Warfarin-Aspirin Recurrent Stroke Study (WARSS) Trial

Is Warfarin Really a Reasonable Therapeutic Alternative to Aspirin for Preventing Recurrent Noncardioembolic Ischemic Stroke?

Graeme J. Hankey, MBBS, MD, FRCP, FRCP(Edin), FRACP

From the Department of Neurology, Royal Perth Hospital, Perth, Western Australia.

Correspondence to Clinical Prof Graeme J. Hankey, Consultant Neurologist and Head of Stroke Unit, Department of Neurology, Royal Perth Hospital, Wellington Street, Perth, Western Australia 6001. E-mail gjhankey@cyllene.uwa.edu.au

Section Editor: Marc Fisher MD

Key Words: anticoagulants • aspirin • clinical trials • stroke, ischemic

Eleven years ago, on June 1, 1991, Dr J.P. Mohr addressed delegates of the International Conference on Stroke, Geneva, about anticoagulants as a therapeutic strategy in stroke. He bemoaned the fact that heparin and warfarin had the "bad luck" to be manufactured initially in the post-World War II period, before drugs were evaluated by controlled clinical trials. As a consequence, clinicians judged their effectiveness on the basis of theory and compared their personal experience with historical controls and with those found in the literature. With the passage of time, the drug patents expired, the views and practices of clinicians became polarized, and any commercial and scientific motive to conduct controlled clinical trials of anticoagulation in secondary stroke prevention, once called for, disappeared. Dr Mohr sadly concluded that "there are no [reliable] data really" for anticoagulation after ischemic stroke. This was probably the platform from which he planned, with colleagues, the Warfarin-Aspirin Recurrent Stroke Study (WARSS).¹

What Was the Rationale for Comparing the Effectiveness of Warfarin and Aspirin in Noncardioembolic Ischemic Stroke?

Noncardioembolic ischemic stroke underpins 60% of all first-ever and recurrent strokes. The major causes are (1) thrombotic occlusion of large and medium-sized arteries that is due to in situ atherothrombosis or atherothromboembolism and (2) thrombotic occlusion of small perforating intracerebral arteries affected by microatheroma/lipohyalinosis.
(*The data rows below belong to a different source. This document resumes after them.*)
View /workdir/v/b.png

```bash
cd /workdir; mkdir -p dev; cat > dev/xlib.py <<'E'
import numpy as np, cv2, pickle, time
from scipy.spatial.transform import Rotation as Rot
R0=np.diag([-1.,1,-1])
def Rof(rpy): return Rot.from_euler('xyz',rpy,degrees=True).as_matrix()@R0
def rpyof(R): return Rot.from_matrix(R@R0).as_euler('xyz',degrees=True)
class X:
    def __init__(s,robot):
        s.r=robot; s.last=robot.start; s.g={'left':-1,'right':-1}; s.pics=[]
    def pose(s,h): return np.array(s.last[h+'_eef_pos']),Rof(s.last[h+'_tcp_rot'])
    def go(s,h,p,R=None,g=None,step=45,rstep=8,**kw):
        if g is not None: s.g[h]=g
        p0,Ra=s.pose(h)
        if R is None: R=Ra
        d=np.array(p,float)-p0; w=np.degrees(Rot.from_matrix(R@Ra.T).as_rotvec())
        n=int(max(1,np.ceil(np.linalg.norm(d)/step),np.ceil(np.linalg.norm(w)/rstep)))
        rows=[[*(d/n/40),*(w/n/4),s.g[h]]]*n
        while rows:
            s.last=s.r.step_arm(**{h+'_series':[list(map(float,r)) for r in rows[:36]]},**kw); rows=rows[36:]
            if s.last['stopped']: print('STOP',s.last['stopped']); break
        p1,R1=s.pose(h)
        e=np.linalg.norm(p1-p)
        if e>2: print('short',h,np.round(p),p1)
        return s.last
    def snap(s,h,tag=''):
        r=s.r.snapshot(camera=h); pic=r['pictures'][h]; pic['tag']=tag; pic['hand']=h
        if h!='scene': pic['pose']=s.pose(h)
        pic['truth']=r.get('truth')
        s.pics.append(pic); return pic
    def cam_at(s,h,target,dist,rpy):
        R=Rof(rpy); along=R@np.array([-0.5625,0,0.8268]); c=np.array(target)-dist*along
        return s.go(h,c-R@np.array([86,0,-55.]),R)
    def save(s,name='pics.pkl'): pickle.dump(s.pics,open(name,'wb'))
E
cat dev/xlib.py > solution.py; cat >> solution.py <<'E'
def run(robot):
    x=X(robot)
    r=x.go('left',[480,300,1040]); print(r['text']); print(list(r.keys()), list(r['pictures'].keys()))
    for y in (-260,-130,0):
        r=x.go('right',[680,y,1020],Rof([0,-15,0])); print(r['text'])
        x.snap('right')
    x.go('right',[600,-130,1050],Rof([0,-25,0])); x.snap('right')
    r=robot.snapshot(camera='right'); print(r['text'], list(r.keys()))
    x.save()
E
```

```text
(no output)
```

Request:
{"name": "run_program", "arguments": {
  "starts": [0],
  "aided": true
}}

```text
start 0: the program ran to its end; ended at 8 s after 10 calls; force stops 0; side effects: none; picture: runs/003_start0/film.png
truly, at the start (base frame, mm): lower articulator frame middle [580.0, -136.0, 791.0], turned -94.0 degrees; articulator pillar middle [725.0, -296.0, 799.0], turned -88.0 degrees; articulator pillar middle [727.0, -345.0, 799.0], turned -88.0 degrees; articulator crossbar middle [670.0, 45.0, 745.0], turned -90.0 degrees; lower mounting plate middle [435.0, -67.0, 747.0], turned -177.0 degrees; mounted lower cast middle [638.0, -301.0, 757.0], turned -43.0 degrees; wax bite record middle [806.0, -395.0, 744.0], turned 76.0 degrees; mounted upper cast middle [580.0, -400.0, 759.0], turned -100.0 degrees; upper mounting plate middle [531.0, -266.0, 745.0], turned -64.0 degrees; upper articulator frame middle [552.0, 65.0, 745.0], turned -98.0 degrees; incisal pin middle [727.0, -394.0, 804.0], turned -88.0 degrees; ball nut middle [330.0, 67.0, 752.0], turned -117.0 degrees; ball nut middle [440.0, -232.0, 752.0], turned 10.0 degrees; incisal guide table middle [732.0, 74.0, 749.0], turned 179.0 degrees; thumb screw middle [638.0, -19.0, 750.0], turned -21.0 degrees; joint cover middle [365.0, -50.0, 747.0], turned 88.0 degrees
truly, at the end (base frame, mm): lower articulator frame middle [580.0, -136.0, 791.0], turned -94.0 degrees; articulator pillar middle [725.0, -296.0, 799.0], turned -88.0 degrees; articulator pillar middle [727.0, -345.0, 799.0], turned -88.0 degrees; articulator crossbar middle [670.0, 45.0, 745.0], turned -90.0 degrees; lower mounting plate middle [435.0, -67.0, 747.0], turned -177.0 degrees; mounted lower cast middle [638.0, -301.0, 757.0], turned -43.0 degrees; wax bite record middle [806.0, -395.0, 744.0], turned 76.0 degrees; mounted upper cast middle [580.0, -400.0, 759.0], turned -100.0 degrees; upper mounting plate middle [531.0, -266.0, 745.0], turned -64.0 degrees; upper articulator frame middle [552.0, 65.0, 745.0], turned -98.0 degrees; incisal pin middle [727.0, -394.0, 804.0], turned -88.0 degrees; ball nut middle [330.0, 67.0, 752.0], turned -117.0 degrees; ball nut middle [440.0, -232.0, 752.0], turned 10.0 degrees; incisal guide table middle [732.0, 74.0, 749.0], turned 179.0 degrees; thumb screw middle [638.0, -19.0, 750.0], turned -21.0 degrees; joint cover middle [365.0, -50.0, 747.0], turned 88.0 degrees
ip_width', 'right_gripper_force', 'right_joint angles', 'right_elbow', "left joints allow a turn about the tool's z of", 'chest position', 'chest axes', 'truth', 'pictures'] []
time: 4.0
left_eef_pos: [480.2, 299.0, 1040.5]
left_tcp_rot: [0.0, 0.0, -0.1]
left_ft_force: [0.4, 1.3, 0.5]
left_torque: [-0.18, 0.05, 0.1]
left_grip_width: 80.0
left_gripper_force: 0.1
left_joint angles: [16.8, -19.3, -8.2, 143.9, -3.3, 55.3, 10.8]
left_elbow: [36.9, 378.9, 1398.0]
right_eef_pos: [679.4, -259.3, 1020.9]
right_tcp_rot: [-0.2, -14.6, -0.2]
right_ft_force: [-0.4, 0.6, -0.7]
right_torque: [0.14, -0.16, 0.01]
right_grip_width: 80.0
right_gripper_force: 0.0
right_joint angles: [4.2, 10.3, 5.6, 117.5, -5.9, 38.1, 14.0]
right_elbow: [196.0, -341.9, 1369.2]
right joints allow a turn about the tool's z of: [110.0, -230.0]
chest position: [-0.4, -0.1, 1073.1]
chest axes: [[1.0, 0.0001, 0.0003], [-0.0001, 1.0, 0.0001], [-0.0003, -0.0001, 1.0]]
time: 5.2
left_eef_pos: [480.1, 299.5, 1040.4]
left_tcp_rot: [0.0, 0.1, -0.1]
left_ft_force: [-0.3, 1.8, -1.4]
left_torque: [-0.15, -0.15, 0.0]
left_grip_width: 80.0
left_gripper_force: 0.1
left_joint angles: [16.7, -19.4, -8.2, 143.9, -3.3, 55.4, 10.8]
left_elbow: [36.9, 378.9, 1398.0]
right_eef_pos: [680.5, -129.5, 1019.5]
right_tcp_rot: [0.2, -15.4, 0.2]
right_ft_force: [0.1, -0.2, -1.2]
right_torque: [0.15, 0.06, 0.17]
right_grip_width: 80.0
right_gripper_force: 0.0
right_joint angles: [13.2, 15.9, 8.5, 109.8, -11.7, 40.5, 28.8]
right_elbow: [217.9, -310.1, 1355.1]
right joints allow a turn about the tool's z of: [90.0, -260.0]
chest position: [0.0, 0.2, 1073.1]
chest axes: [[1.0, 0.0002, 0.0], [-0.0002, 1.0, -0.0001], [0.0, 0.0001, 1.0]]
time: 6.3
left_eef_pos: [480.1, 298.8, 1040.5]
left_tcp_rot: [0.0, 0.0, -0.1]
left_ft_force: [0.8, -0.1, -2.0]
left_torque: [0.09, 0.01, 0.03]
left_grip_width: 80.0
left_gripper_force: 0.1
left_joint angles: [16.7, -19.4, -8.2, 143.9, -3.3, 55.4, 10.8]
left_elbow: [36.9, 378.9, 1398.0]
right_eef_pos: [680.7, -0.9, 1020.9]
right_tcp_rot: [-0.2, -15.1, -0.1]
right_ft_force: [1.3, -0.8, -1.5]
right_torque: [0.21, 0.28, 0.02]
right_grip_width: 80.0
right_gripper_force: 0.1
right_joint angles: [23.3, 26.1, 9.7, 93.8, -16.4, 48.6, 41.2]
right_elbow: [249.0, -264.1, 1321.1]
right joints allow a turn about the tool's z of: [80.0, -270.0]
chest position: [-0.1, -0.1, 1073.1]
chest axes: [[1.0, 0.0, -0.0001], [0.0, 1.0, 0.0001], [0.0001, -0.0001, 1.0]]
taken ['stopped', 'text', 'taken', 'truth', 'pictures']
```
The formation of thrombus on the subendothelial tissue of arteries depends on the initial formation of a platelet plug (by means of platelet adhesion, activation, and aggregation) and the generation of a meshwork of fibrin (by means of the coagulation cascade). Antiplatelet drugs are designed to prevent the formation of the . . . [Full Text of this Article]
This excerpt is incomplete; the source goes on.